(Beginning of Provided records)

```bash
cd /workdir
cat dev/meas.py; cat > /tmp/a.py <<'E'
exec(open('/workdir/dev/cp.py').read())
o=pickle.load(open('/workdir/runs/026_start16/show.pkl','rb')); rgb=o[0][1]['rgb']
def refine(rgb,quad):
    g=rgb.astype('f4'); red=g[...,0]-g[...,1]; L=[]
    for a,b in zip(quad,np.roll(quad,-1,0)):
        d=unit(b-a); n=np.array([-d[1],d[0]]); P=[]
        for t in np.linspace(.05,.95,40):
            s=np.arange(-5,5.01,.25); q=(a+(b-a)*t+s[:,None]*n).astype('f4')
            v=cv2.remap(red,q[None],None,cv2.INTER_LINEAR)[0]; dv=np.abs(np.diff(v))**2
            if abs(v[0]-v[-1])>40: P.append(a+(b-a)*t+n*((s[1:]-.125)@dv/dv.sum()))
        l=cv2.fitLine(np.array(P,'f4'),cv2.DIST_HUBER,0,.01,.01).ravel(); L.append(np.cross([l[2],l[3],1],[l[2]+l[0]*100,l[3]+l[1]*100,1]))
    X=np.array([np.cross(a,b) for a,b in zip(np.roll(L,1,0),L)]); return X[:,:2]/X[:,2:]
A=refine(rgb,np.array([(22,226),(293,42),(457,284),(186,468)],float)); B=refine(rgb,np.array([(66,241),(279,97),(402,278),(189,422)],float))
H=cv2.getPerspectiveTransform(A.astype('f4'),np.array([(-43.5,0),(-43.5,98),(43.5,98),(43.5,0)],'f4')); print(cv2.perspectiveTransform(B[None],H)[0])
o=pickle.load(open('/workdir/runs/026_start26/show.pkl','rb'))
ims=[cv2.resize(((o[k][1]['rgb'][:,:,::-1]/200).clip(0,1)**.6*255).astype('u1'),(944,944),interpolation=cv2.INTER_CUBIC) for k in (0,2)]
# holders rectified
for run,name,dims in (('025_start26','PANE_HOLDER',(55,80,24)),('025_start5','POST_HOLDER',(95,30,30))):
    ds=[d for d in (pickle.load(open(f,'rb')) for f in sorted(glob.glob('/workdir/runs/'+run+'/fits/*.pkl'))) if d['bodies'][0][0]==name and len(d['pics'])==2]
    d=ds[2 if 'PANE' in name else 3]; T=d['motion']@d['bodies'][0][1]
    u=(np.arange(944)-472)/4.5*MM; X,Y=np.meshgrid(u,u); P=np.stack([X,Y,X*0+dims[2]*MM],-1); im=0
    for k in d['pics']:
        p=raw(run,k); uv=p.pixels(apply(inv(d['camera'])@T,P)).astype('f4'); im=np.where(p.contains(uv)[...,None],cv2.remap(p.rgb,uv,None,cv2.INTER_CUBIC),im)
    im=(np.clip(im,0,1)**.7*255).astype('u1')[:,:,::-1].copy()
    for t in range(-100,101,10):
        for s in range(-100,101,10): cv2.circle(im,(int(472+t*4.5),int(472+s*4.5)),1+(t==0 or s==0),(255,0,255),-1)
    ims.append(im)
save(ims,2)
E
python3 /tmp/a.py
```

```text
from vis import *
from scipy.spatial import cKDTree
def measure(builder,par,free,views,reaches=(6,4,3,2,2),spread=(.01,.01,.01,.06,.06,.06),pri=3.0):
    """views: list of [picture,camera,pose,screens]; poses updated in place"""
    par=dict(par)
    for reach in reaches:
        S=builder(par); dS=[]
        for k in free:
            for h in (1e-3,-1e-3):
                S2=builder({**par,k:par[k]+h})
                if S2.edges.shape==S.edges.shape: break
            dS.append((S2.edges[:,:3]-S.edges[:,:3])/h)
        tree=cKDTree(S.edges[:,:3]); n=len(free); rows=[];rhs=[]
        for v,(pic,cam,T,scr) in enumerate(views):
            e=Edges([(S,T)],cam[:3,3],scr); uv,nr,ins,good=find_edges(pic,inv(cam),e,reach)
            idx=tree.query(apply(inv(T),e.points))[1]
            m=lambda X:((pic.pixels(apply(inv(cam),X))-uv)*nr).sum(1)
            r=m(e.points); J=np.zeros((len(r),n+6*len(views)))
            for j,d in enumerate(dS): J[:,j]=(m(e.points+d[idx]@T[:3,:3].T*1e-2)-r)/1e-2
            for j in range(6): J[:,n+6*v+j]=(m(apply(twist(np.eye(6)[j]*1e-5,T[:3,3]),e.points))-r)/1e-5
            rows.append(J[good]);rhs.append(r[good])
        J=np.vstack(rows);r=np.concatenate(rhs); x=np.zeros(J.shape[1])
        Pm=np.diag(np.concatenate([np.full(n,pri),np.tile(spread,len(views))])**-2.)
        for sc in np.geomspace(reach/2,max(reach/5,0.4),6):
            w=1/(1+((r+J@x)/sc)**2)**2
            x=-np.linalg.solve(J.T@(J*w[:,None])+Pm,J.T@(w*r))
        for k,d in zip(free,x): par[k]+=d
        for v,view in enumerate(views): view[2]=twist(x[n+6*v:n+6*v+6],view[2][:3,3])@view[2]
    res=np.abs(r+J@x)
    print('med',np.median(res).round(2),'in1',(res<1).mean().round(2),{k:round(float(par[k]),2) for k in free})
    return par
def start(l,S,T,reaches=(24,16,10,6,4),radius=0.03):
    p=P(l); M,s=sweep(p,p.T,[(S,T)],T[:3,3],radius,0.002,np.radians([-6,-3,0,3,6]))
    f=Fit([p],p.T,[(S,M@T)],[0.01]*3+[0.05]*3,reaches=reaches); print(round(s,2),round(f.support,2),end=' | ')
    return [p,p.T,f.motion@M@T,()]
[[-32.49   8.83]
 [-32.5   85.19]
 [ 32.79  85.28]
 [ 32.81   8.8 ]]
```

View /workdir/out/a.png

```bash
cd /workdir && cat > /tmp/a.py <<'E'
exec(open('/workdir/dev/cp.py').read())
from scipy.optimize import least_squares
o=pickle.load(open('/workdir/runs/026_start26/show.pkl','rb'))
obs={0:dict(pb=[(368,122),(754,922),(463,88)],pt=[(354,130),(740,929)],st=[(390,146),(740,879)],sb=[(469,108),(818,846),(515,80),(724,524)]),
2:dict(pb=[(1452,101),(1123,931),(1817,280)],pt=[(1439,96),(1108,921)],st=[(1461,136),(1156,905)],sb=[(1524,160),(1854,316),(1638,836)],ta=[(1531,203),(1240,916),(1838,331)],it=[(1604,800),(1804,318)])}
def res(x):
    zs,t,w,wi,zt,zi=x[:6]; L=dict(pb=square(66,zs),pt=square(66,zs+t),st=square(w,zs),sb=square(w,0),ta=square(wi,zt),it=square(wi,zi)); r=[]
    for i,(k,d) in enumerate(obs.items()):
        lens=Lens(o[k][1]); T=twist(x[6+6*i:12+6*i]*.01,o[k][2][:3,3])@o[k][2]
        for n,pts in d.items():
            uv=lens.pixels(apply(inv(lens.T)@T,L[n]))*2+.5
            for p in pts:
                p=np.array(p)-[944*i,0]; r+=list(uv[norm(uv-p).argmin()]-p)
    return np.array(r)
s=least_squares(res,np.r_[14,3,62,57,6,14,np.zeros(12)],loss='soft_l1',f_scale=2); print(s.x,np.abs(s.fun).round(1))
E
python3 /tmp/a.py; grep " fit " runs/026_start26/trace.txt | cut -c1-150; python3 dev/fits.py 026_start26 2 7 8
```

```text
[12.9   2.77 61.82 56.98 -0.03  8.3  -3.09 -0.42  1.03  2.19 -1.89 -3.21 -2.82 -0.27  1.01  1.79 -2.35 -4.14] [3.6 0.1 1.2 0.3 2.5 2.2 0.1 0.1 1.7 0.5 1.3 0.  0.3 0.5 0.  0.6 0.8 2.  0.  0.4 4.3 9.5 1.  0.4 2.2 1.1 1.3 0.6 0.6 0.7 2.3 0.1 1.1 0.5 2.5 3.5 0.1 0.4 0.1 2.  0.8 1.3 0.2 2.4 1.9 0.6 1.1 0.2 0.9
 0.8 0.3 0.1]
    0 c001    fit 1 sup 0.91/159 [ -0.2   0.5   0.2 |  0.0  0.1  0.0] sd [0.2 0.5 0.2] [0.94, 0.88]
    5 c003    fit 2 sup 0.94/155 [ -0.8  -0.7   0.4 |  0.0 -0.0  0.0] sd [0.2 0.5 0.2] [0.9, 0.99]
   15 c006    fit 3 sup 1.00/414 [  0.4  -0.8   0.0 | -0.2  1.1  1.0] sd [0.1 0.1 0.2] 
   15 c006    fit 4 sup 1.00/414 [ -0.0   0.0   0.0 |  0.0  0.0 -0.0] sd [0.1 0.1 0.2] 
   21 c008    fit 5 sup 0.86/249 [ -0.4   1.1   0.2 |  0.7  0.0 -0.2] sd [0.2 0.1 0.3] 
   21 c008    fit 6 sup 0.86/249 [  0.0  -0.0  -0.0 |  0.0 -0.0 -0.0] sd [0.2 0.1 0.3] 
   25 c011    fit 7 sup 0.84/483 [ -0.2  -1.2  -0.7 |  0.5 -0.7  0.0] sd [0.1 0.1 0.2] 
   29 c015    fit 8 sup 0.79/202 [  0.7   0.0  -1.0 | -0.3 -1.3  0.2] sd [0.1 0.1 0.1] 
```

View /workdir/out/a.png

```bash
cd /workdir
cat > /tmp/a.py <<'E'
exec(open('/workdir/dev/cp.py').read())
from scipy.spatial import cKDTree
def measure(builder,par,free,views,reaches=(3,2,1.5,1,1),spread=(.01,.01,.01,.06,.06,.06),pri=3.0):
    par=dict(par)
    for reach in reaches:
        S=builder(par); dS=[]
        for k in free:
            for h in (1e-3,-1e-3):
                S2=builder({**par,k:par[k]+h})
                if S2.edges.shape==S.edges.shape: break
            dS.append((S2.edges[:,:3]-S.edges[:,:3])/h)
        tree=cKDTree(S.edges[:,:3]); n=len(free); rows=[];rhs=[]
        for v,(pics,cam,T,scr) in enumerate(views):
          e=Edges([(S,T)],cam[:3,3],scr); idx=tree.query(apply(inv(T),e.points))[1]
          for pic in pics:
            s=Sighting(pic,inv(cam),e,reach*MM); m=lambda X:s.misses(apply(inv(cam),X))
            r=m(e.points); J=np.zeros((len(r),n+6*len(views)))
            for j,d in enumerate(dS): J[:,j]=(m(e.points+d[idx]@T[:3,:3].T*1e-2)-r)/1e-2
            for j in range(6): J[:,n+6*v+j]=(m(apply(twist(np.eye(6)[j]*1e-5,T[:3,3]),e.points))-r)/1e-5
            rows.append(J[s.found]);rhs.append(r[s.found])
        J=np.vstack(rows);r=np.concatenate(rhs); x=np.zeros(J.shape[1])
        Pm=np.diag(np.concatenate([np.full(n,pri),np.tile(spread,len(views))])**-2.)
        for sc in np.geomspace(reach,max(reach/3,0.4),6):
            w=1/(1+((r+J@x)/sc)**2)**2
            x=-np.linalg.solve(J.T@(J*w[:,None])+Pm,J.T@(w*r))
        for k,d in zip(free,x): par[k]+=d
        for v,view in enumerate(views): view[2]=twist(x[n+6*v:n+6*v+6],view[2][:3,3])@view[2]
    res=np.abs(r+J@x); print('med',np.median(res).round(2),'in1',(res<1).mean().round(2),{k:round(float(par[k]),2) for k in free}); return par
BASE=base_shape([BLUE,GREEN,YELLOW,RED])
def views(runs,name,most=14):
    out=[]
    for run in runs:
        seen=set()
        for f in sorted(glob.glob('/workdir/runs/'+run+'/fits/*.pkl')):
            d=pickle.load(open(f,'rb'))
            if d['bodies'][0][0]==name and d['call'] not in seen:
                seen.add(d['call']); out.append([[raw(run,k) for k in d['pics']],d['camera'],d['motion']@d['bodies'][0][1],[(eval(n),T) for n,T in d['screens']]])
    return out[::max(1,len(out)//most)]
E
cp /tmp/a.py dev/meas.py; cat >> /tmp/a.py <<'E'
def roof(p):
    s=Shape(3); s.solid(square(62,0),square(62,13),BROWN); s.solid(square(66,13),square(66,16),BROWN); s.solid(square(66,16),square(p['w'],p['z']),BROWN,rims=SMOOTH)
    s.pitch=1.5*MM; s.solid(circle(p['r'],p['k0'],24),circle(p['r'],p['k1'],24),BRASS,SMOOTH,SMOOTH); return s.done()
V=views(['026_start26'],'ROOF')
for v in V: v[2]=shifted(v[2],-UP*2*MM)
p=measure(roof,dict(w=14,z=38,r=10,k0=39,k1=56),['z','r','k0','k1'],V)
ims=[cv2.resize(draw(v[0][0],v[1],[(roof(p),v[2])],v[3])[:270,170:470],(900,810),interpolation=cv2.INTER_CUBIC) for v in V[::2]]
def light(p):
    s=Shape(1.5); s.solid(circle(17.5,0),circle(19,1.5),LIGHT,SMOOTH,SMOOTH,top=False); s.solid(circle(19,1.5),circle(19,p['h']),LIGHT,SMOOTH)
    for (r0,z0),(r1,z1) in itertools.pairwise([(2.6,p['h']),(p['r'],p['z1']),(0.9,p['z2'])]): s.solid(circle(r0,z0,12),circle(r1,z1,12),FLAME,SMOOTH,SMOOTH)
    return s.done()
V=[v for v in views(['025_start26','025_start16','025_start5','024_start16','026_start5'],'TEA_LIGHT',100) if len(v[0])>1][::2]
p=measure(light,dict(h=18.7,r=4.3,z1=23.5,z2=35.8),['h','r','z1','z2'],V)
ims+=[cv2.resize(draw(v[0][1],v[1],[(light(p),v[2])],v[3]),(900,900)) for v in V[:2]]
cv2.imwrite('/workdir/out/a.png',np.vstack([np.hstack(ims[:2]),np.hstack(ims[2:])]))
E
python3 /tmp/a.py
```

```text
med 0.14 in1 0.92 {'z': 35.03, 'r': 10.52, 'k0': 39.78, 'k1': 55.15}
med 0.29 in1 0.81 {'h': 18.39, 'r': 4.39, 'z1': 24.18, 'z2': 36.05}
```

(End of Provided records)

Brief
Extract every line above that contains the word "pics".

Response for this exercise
    ds=[d for d in (pickle.load(open(f,'rb')) for f in sorted(glob.glob('/workdir/runs/'+run+'/fits/*.pkl'))) if d['bodies'][0][0]==name and len(d['pics'])==2]
    for k in d['pics']:
        for v,(pics,cam,T,scr) in enumerate(views):
          for pic in pics:
                seen.add(d['call']); out.append([[raw(run,k) for k in d['pics']],d['camera'],d['motion']@d['bodies'][0][1],[(eval(n),T) for n,T in d['screens']]])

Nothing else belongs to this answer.